Because the utilities board based its denial on pervasive errors and misallocations in Kalona's study and not on a blanket prohibition of embedded cost studies, we do not find its actions were arbitrary or capricious. In addition, the board acted within its authority to reject Kalona's study entirely as fundamentally flawed rather than attempt to recalculate admitted inaccuracies to salvage it. Because the study lacked credibility, the board's rejection of Kalona's rate proposal was supported by substantial evidence.

I. Background Facts and Proceedings

Kalona Cooperative Telephone Company provides local telephone service to customers in and around the city of Kalona, Iowa. The company is a local exchange carrier (LEC) that provides “switched access service” and “special access service” to long-distance telephone companies called interexchange carriers (IXCs). These services involve the origination and termination of long-distance calls to or from Kalona customers. IXCs rely on LEC services because an IXC's network does not extend directly to the premises of the end users. The “last mile” network is owned exclusively by the LEC. The rate Kalona charges IXCs to use its services on long-distance calls originating and terminating within Iowa is the subject of the present dispute.

When a customer makes a long distance call, the customer's LEC provides “originating access service” by carrying the call to an IXC network. The IXC then transfers the call to the dialed party's LEC. The dialed party's LEC in this sense has provided “terminating

The regulatory authority on access charges depends on the location of the connecting end-users. If the users are from the same state, the IXC is charged an intrastate access charge, which is set by the state regulatory body. If the users reside in different states, the interstate charges incurred by the IXC are regulated by the Federal Communications Commission (FCC).

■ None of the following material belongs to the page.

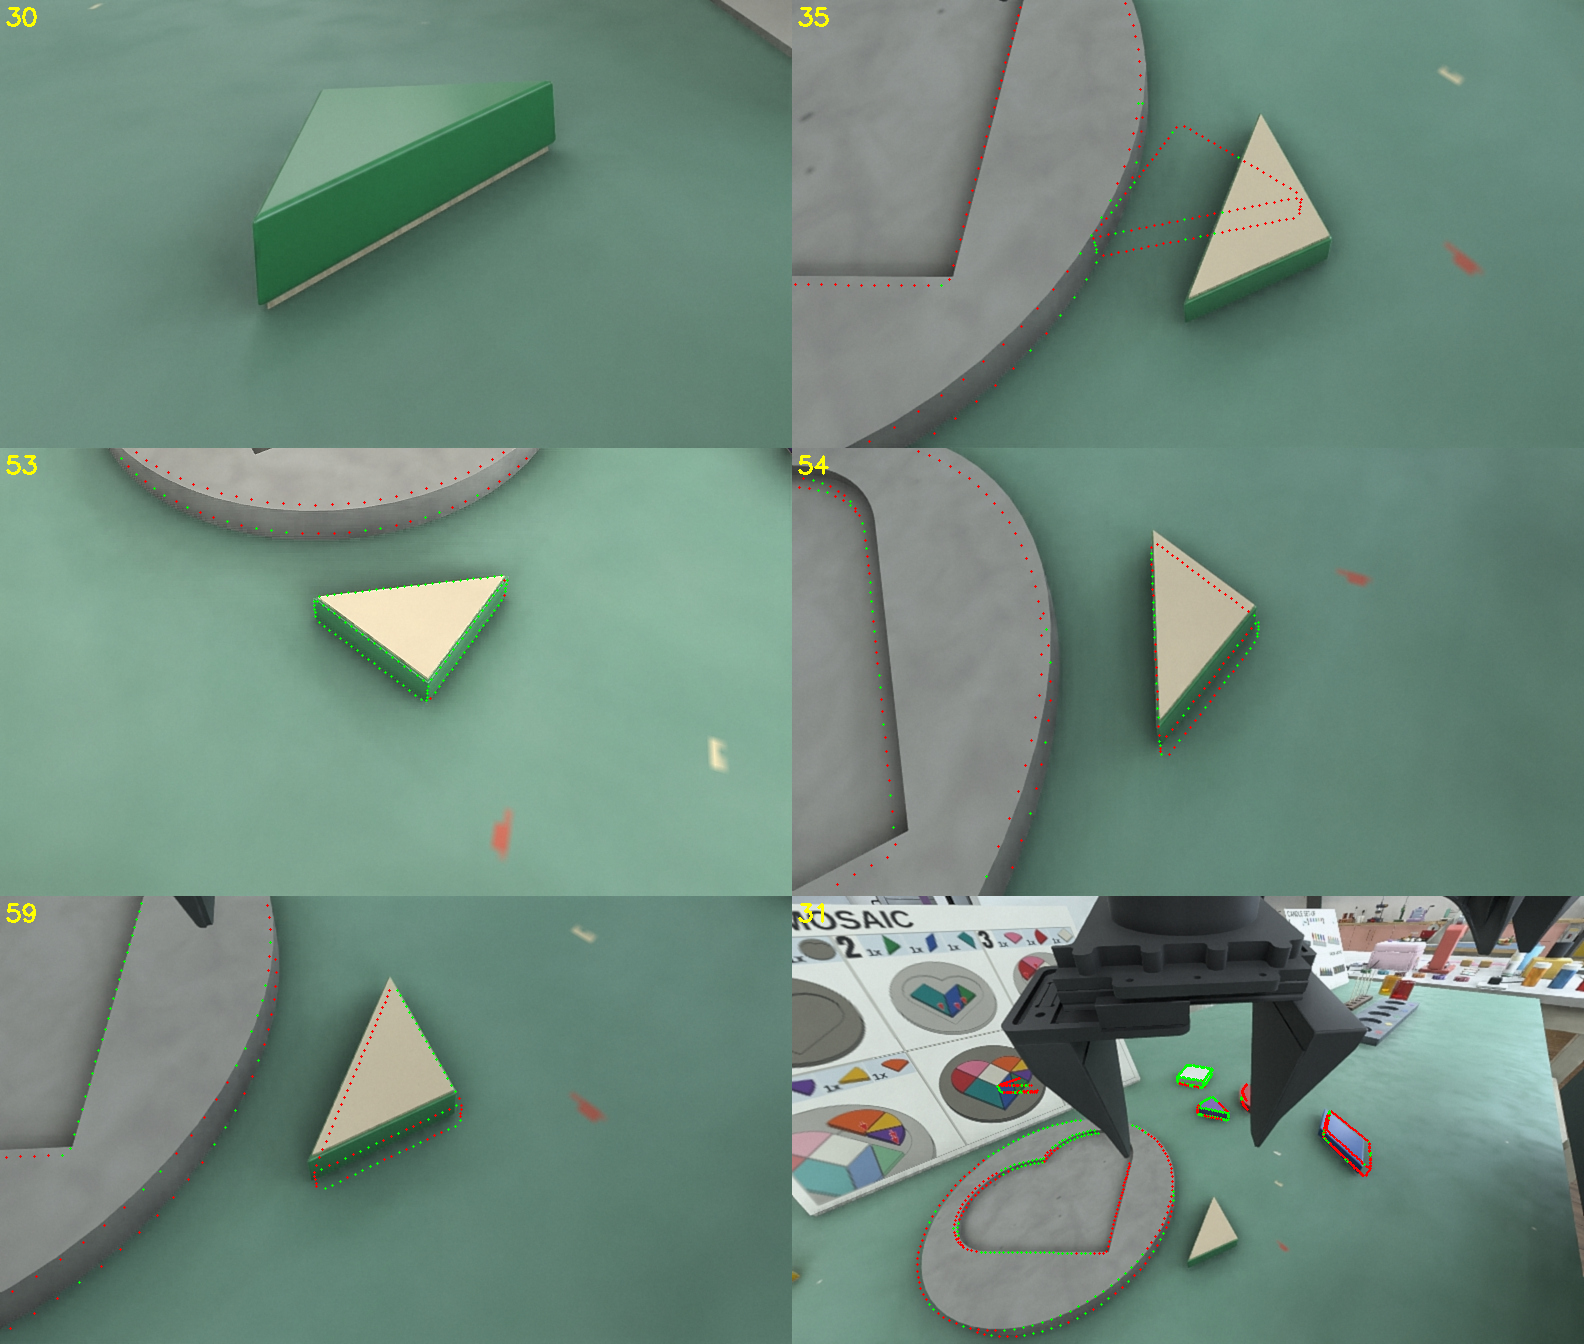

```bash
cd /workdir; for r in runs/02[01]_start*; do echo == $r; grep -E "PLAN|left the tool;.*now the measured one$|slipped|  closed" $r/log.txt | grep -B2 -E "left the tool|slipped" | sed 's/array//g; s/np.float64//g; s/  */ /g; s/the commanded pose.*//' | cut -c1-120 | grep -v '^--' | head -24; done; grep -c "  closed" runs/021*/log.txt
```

The Iowa Telecommunications Association (ITA) sets intrastate access tariffs that are often adopted by LECs—including Kalona. In June 2007, ITA filed proposed changes in its access tariff that mirrored changes in the National Exchange Carrier Association (NECA) tariff and, among other things, increased certain intrastate switched access charges. In May 2008, the Iowa Utilities Board issued an order that reduced the local switching rate to mirror NECA's interstate tariff rate, which in turn reduced intrastate access revenues. Because of this decrease, the board encouraged LECs that believed the new ITA rates were insufficient to recover their costs to propose an individual tariff that they believed would provide adequate compensation.

In February 2009, rather than continue to concur with the ITA rates, Kalona filed its own proposed tariff changes with the board. IXCs Verizon and AT & T resisted Kalona's proposed changes. The board docketed Kalona's proposed changes for further investigation, allowing Kalona's proposed tariff to become effective, subject to refund, and gave the board an opportunity to assess whether Kalona's revised rates were just, reasonable, and non-discriminatory.

Kalona's proposed changes included increases in both intrastate switched access rates as well as special access rates.

MCImetro Access Transmission Services, LLC, d/b/a Verizon Access Transmission Services, and MCI Communications Services, Inc. d/b/a Verizon Business Services; and AT & T Communications of the Midwest, Inc. and TCG Omaha, will be referred to as Verizon and AT & T, respectively.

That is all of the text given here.